Produtora diz que foi demitida do 'Amor & Sexo' por ser transexual

Barbara Aires chamou de "falsidade e hipocrisia" o episódio do programa que tratou de diversidade sexual

por Eduarda Fernandes Diário de Pernambuco 03/03/2017 15:38

Facebook/Reprodução e Globo/Reprodução
(foto: Facebook/Reprodução e Globo/Reprodução)
"Uma luta em que nem as purpurinas e as lantejoulas escondem as mortes e os hematomas que a violência do preconceito e a discriminação deixaram e ainda deixam nessa comunidade. Uma luta de todos que acreditam na igualdade de direitos civis, na liberdade, na diversidade, na paz e no amor", foi como Fernanda Lima, apresentadora do Amor & sexo, abriu o programa exibido na noite da última quinta-feira (2), sobre pluralidade sexual e questões de gênero. Mas, para a jornalista Barbara Aires, e episódio foi marcado por "falsidade e hipocrisia". Barbara é transexual e foi produtora da atração global por dois anos e, em um depoimento postado no Facebook, ela relatou como foi sua experiência no emprego.

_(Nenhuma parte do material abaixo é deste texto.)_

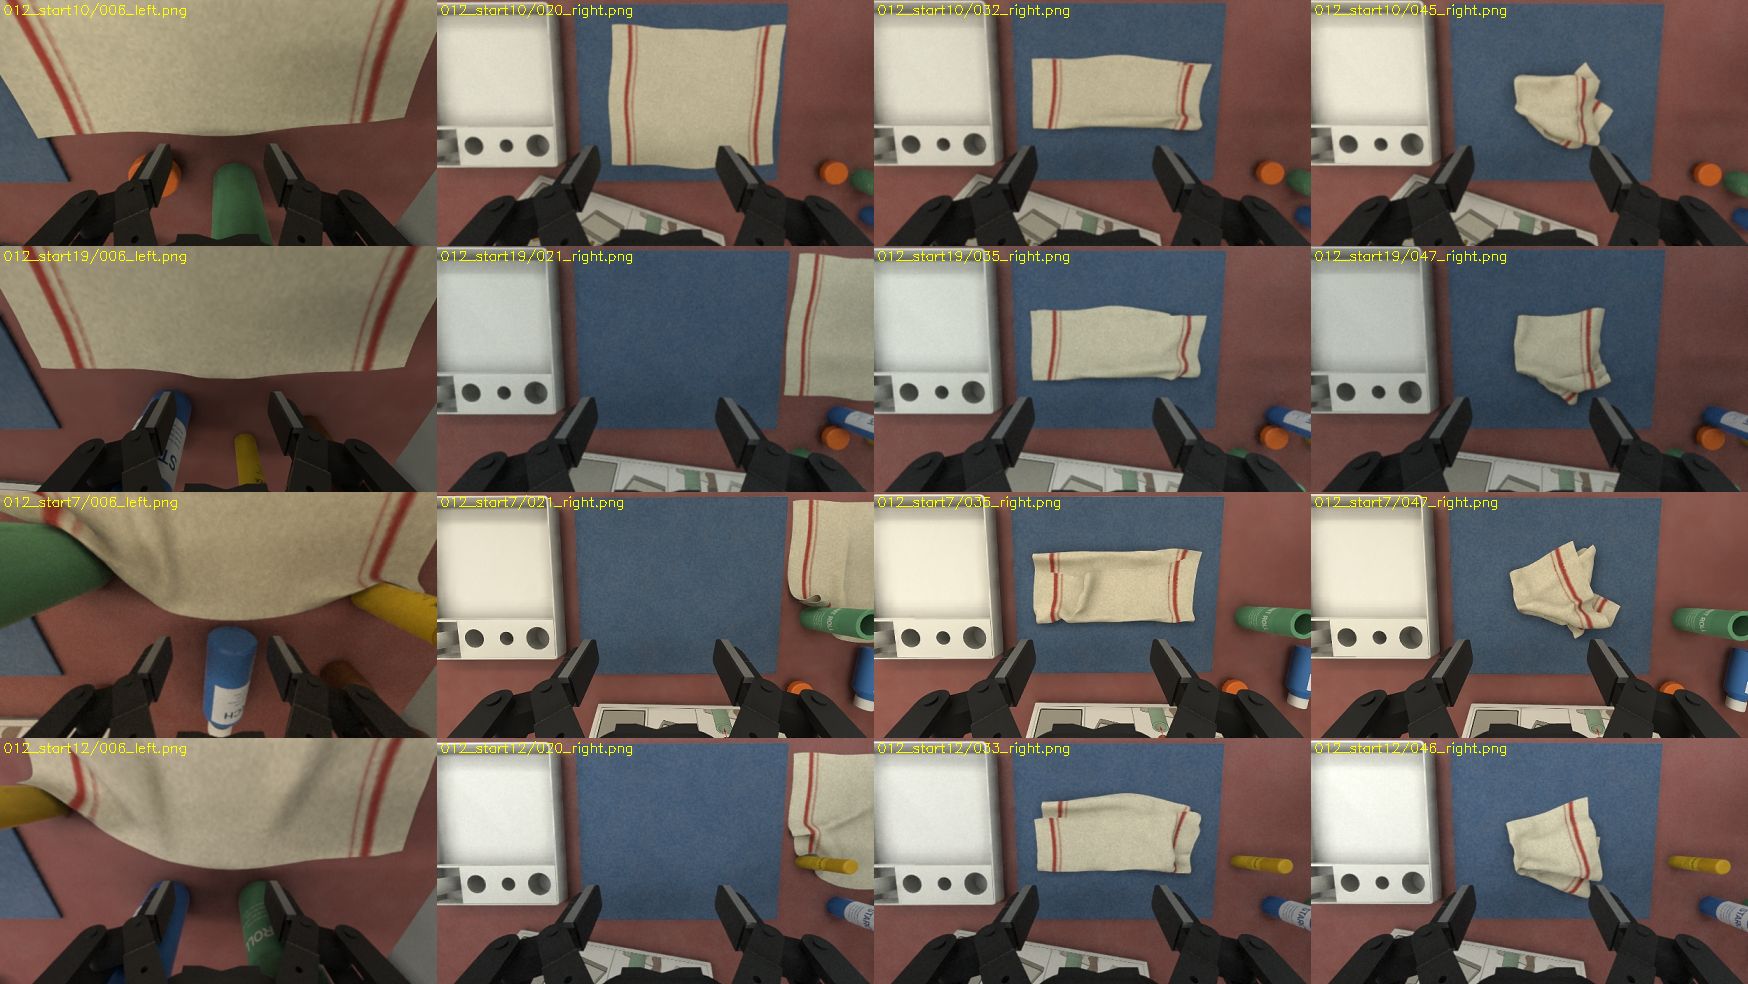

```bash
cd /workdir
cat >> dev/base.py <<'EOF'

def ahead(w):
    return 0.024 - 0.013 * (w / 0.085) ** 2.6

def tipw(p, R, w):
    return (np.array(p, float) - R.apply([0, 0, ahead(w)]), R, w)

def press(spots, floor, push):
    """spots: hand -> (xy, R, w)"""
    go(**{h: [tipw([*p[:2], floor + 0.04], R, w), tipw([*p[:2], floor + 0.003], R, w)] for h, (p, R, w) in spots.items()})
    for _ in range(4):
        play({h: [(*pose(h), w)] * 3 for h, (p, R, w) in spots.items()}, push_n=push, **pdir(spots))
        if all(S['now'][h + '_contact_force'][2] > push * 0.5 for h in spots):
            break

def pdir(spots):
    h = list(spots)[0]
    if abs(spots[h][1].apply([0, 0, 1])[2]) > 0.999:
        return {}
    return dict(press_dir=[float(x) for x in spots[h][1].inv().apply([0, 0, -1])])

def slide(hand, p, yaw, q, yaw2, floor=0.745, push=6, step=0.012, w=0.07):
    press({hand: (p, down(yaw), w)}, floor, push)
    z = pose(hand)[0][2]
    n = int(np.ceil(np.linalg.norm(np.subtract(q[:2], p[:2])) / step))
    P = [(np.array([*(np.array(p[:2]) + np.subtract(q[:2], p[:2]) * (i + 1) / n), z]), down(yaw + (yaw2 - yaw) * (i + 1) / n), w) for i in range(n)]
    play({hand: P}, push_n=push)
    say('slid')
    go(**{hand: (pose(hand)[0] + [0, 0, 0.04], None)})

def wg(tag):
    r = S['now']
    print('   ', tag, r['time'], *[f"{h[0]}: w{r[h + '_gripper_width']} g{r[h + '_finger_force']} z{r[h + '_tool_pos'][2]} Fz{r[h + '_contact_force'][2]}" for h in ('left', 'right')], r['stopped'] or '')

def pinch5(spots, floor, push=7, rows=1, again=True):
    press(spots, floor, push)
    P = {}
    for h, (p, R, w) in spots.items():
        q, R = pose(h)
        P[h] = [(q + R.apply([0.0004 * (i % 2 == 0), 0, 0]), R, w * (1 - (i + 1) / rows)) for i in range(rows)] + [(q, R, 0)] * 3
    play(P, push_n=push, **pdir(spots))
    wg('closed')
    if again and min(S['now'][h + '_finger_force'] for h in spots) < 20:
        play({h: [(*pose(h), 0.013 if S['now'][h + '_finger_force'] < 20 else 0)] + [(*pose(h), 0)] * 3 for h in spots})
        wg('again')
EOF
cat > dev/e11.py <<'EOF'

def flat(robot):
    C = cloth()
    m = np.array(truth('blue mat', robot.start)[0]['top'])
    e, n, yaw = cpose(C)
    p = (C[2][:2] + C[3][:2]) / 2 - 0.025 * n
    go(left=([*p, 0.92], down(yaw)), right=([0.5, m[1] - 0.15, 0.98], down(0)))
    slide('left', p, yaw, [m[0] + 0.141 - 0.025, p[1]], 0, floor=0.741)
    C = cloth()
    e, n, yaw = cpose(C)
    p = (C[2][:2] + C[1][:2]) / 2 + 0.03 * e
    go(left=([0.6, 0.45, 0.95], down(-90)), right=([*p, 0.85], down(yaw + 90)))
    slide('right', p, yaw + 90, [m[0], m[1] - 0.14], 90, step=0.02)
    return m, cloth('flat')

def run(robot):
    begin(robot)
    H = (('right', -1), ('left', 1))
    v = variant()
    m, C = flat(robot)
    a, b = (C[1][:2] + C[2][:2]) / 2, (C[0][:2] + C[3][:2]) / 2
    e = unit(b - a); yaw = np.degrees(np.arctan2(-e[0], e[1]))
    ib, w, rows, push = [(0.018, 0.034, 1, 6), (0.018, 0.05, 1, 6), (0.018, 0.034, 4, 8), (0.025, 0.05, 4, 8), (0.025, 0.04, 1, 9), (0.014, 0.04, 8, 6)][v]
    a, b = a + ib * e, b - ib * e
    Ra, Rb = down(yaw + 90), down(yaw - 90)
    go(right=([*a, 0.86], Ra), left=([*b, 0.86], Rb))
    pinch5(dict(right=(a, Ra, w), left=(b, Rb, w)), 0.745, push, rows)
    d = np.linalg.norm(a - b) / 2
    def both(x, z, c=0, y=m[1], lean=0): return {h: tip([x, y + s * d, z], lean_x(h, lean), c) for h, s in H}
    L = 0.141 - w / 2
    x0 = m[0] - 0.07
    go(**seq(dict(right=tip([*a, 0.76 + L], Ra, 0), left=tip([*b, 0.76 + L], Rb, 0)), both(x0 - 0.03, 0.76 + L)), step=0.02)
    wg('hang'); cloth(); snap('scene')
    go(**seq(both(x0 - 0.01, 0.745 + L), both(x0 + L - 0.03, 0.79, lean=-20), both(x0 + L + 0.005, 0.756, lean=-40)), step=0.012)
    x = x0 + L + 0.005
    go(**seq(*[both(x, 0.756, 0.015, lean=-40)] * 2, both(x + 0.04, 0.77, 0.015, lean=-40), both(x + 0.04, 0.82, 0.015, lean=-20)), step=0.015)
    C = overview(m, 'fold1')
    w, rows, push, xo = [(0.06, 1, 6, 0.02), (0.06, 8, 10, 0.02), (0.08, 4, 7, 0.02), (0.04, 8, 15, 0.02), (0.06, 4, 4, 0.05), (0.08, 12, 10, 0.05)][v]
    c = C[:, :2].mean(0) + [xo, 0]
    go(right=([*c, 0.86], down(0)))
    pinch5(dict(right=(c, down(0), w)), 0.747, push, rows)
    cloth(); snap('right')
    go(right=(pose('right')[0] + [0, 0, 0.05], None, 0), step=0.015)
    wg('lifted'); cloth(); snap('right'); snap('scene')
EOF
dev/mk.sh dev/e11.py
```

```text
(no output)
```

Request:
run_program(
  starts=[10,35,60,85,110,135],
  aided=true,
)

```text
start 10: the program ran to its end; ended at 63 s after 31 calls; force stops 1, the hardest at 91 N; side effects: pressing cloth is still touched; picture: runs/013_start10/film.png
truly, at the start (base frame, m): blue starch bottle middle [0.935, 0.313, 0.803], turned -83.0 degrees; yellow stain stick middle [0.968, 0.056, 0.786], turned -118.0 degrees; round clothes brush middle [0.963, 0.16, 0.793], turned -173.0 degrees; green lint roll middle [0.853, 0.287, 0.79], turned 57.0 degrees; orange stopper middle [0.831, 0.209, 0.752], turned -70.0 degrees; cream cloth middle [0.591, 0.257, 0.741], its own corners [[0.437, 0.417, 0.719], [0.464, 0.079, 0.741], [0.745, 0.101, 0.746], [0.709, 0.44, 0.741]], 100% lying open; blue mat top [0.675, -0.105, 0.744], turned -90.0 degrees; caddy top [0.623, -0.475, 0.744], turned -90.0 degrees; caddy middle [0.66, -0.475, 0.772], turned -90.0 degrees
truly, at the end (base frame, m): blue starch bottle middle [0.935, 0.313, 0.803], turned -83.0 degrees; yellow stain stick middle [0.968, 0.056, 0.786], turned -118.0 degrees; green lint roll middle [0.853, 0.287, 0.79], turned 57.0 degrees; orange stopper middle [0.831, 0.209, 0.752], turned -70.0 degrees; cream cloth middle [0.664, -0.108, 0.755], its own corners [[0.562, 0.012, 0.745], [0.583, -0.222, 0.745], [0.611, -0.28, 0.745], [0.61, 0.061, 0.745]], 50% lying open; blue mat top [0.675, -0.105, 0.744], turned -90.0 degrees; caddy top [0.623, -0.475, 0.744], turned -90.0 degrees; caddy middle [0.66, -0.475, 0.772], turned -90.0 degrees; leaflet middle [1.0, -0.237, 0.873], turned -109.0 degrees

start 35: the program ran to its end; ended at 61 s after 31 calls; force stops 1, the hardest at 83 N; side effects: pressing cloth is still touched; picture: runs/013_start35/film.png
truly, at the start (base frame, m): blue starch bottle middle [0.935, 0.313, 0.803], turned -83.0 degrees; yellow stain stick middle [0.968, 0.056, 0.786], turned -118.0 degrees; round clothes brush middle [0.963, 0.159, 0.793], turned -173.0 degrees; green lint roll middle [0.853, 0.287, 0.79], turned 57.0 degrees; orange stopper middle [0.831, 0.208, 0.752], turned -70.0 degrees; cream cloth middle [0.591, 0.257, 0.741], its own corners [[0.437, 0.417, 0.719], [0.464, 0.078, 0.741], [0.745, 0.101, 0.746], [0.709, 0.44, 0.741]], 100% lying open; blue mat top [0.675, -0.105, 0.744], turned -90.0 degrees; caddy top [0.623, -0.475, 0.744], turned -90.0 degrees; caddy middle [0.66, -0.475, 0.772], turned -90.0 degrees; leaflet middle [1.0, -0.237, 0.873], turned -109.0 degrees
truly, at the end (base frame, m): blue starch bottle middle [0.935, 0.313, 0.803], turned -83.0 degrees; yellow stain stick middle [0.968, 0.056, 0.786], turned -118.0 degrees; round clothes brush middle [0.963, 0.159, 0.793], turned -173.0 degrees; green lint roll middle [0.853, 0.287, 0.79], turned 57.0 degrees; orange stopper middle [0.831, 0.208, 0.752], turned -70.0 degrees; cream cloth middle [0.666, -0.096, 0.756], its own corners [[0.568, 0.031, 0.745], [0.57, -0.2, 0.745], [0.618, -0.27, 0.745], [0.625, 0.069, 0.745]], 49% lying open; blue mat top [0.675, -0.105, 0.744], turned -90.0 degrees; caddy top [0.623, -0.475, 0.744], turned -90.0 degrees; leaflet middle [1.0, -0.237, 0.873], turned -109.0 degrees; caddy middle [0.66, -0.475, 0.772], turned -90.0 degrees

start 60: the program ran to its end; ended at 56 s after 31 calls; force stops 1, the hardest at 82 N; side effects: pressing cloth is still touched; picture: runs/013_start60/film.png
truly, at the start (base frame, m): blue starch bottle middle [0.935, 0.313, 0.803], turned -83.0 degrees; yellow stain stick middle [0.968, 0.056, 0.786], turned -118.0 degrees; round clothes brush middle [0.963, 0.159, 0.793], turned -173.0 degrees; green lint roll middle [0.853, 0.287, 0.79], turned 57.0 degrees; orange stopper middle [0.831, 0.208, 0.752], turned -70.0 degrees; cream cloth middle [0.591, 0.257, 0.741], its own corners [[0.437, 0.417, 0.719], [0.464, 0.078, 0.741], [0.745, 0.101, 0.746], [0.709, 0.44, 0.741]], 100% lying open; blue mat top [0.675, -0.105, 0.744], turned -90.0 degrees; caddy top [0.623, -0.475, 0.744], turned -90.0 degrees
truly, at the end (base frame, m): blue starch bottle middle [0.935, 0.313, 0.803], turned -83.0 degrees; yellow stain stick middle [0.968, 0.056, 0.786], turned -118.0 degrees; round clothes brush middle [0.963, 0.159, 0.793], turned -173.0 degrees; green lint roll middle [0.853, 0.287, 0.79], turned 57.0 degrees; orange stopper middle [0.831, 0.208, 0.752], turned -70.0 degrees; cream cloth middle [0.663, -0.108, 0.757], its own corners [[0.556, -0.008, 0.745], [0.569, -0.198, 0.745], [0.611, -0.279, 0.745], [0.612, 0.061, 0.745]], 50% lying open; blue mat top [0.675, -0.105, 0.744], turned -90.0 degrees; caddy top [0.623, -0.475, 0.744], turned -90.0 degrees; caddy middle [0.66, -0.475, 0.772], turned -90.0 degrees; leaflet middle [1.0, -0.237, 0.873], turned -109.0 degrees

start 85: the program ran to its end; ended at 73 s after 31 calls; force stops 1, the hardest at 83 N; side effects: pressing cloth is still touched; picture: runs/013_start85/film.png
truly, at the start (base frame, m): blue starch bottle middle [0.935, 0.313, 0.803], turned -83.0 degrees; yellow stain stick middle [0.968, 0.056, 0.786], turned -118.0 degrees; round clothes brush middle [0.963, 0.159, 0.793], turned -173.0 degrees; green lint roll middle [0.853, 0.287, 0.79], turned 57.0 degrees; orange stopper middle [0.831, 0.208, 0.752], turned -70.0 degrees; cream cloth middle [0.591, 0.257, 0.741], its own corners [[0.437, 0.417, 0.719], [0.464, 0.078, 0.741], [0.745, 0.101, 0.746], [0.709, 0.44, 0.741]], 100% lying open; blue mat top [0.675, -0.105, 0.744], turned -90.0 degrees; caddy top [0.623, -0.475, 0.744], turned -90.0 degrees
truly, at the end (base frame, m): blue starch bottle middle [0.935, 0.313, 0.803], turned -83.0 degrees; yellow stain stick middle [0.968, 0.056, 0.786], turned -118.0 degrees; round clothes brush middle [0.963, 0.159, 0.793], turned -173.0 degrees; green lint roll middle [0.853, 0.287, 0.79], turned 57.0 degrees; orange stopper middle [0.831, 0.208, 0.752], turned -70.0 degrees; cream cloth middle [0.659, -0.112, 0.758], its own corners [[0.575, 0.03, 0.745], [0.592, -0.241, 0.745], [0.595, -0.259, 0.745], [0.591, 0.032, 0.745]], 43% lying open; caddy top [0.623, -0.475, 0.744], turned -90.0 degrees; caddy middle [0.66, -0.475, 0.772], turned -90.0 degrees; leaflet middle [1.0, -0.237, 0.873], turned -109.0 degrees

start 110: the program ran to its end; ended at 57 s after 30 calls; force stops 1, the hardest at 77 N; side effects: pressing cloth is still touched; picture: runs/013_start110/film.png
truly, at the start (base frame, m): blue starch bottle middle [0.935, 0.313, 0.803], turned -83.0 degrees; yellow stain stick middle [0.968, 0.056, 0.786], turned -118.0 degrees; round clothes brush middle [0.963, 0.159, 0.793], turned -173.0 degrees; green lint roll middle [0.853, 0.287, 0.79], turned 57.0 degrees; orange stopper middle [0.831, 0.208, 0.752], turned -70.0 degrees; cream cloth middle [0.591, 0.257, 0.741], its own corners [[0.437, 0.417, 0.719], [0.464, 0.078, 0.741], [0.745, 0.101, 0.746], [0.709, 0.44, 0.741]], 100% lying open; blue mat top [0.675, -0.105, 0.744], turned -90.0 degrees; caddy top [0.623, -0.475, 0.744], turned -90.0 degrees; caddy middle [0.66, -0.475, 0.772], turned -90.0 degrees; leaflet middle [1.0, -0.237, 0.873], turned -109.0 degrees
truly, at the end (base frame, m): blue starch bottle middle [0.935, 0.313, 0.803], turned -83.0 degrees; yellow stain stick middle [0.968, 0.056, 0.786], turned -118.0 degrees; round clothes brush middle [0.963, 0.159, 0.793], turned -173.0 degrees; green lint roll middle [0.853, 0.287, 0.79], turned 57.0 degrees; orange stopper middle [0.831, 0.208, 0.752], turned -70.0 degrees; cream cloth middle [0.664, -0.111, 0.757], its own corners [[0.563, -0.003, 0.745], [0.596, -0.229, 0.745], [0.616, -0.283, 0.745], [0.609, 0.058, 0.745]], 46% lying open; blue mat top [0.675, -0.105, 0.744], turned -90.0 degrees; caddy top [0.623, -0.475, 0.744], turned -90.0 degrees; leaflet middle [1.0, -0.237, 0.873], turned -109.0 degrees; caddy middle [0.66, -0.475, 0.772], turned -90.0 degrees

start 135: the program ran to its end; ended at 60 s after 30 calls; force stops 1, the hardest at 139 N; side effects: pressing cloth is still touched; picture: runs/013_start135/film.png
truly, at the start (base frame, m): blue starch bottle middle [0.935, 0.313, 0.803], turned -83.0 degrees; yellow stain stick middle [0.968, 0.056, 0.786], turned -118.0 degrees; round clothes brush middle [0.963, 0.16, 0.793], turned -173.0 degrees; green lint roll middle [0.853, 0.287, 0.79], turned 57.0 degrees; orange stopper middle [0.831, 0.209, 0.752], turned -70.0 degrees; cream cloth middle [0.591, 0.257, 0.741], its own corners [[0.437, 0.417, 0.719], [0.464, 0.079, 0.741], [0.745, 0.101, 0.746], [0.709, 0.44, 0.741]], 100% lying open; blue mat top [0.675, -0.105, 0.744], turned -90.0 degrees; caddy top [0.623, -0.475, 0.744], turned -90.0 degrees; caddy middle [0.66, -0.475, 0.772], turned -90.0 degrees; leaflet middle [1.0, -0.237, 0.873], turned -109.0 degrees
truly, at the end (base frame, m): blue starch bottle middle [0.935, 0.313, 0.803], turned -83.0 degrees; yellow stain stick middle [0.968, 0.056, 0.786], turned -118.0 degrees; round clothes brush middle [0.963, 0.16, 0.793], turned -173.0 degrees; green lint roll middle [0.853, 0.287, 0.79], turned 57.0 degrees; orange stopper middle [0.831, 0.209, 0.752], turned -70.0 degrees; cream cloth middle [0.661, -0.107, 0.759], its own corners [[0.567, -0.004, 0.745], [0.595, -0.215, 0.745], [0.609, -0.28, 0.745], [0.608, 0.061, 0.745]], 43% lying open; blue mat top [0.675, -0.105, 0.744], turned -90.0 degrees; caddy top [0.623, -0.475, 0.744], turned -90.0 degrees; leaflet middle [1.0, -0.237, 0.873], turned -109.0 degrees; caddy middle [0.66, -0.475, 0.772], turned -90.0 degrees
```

Ela contou que, durante o período que passou no programa, seu trabalho foi bastante elogiado pelos colegas e pelo departamento de Recursos Humanos da emissora - que havia deixado claro que o contrato seria renovado, com uma mudança de cargo. "Quando fui contratada, a redação final era de outro funcionário, meu chefe direto. Uma pessoa maravilhosa, sem igual. Até meu crachá com nome social ele agilizou, algo inédito nas organizações Globo. O que inclusive me deu uma certa projeção e notoriedade na época. As meninas da produção, maravilhosas. Me ensinaram todo o ofício, e sempre me elogiando nas minhas atribuições." No entanto, quando a chefia do programa passou para as mãos de Fernanda Lima, de acordo com Barbara, ela foi demitida.

"Nessa época a Fernanda Lima era apenas apresentadora. Chegava, lia o texto e apresentava. Nunca me tratou mal, sempre educada. Mas sem intimidades, normal, distante. Com o passar do tempo, ela começou a opinar no texto, mudar uma coisa aqui e ali, até que de repente o texto estava todo modificado. Ela acabou se tornando Redatora Final juntamente com seu empresário/assessor. [...]  olha que "coincidência"; Depois de 2 anos, dois anos de trabalhos prestados, elogiados e sempre renovados, foi só mudar a chefia, Fernanda e seu empresário assumirem, que eu não fui chamada, renovada... E fiquei três anos desempregada", escreveu Barbara, que atualmente é Consultora de Gênero e Diversidade Sexual em um quadro do Fantástico, também da Globo.

Barbara disse ainda que só sentiu necessidade de expor a situação agora porque "a exibição do programa foi propícia. Muita falsidade e hipocrisia, não aguento. Muito fácil se dizer sem preconceito, fazer discursos lindos, falar de empregabilidade, e usar uma trans apenas como estilista. Mas quando pode manter uma trans na produção, não, imagina. Ou pra ter ibope, como foi hoje". O texto de Barbara, postado logo após o fim do episódio, conta com mais de 400 compartilhamentos e 300 comentários - muitos a acusando de "mimimi" e de "apontar transfobia onde não existe". Na manhã desta sexta-feira (3), Barbara postou um novo texto. "Esse episódio todo serviu pra me mostrar que precisamos mesmo lutar pra mudar a educação no nosso país. As pessoas não sabem nem ler. Não entendem o que leem. Precisamos aprender a interpretar os textos", escreveu.

Ela voltou a afirmar que não foi ingrata em momento nenhum e que já superou a demissão. "Sim, demissão faz parte. Já tive outras e nunca reclamei, pois foram pontuadas, dialogadas. O que eu apontei, é que essa demissão, ou não renovação, não pode ser por gênero ou orientação. O que pareceu ser nesse caso, já que não me informaram nada e fugiram quando questionei", concluiu.

Em entrevista para o Diário de Pernambuco, Barbara fez questão de frisar que o depoimento não foi postado como maneira de reclamar a demissão. "O que me incomodou foi ouvir da boca da Fernanda Lima (no programa) que uma maneira de acabar com o preconceito é aumentar a empregabilidade de pessoas trans e quando ela teve a oportunidade de manter uma trans na equipe, ela escolheu demitir", contou. "É óbvio que não vão alegar transfobia, vão dizer que foi outra coisa. Mas fica difícil de engolir". Procurada pela reportagem, a assessoria da Rede Globo afirmou que está apurando o caso e deve se pronunciar em breve.